А пока мы в этой жизни, я хочу, чтобы ты знала, что если я и испытывал когда-либо ощущение счастья, то это счастье дарила мне ты. Поэтому ты все еще несешь за меня ответственность, как за человека, которому спасла жизнь, и поэтому я даю тебе задание: живи, будь счастлива и не оплакивай меня. Найди себе человека, который бы полюбил тебя так, как ты того заслуживаешь, и позаботился бы о нашем милом «удобстве», и все бы сделал для него так, как этого хотел, но не смог я. И никто лучше тебя не знает, что я говорю не о таких банальных вещах, как деньги или титулы, но о сущности жизни».

«Я постараюсь», — молча поклялась она. Но она не могла выполнить лишь одну его просьбу — не могла не оплакивать его. И вполне вероятно, что в глубине души она будет оплакивать его всю свою жизнь.

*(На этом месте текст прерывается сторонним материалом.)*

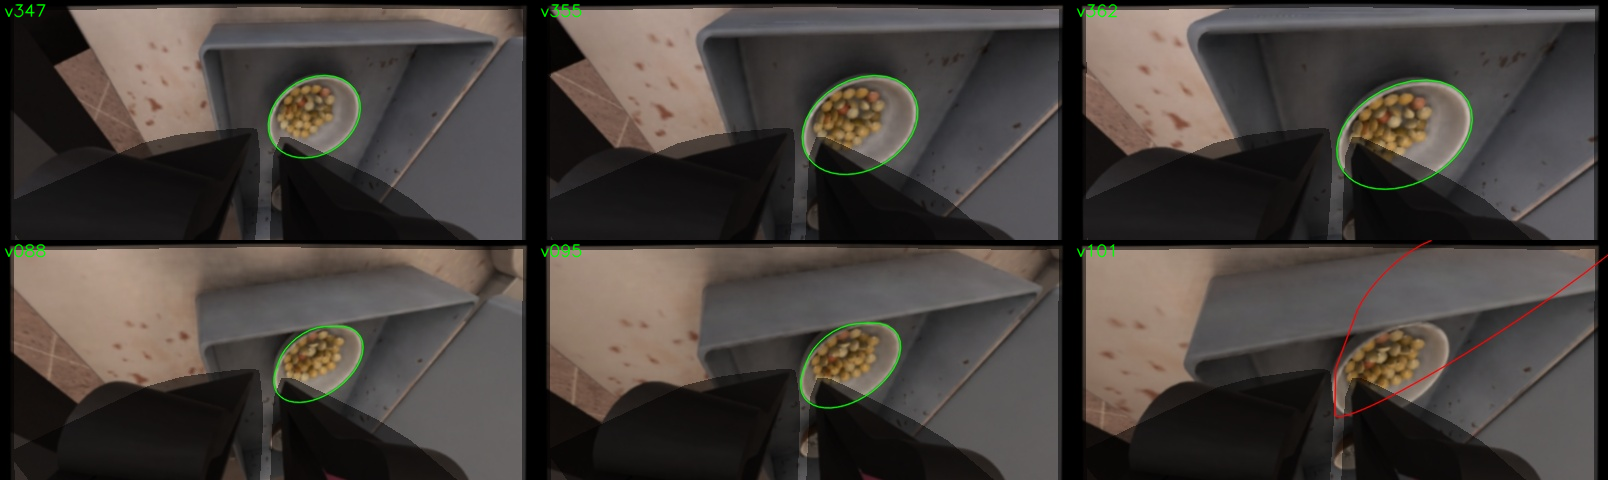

Она поцеловала его подпись и залила ее слезами, думая о том, что это не прощальная записка, а любовное письмо. Однако на следующий день еще один документ — официальное заявление, соответствующим образом оформленное у нотариуса, присланное и оплаченное Хьюбертом Альбертом Хартискором накануне того, как он покончил жизнь самоубийством, появилось во всех газетах, включая и желтую прессу, и бульварные листки, опубликовавшие его на первой полосе. В нем говорилось, что женщина по имени Нора Холл, известная обществу под именем леди Хартискор, супруги Хьюберта Альберта Хартискора, не является и никогда не являлась его законной супругой и что отпрыск — ребенок мужского пола, известный как Хьюберт Уинстон Хартискор, — не является его сыном.

И тогда Нора поняла, что это публичное отречение, которое заклеймило ее как женщину, живущую во лжи, и Хьюби как незаконнорожденного, но которое отделило их от его позора, и было настоящим любовным письмом.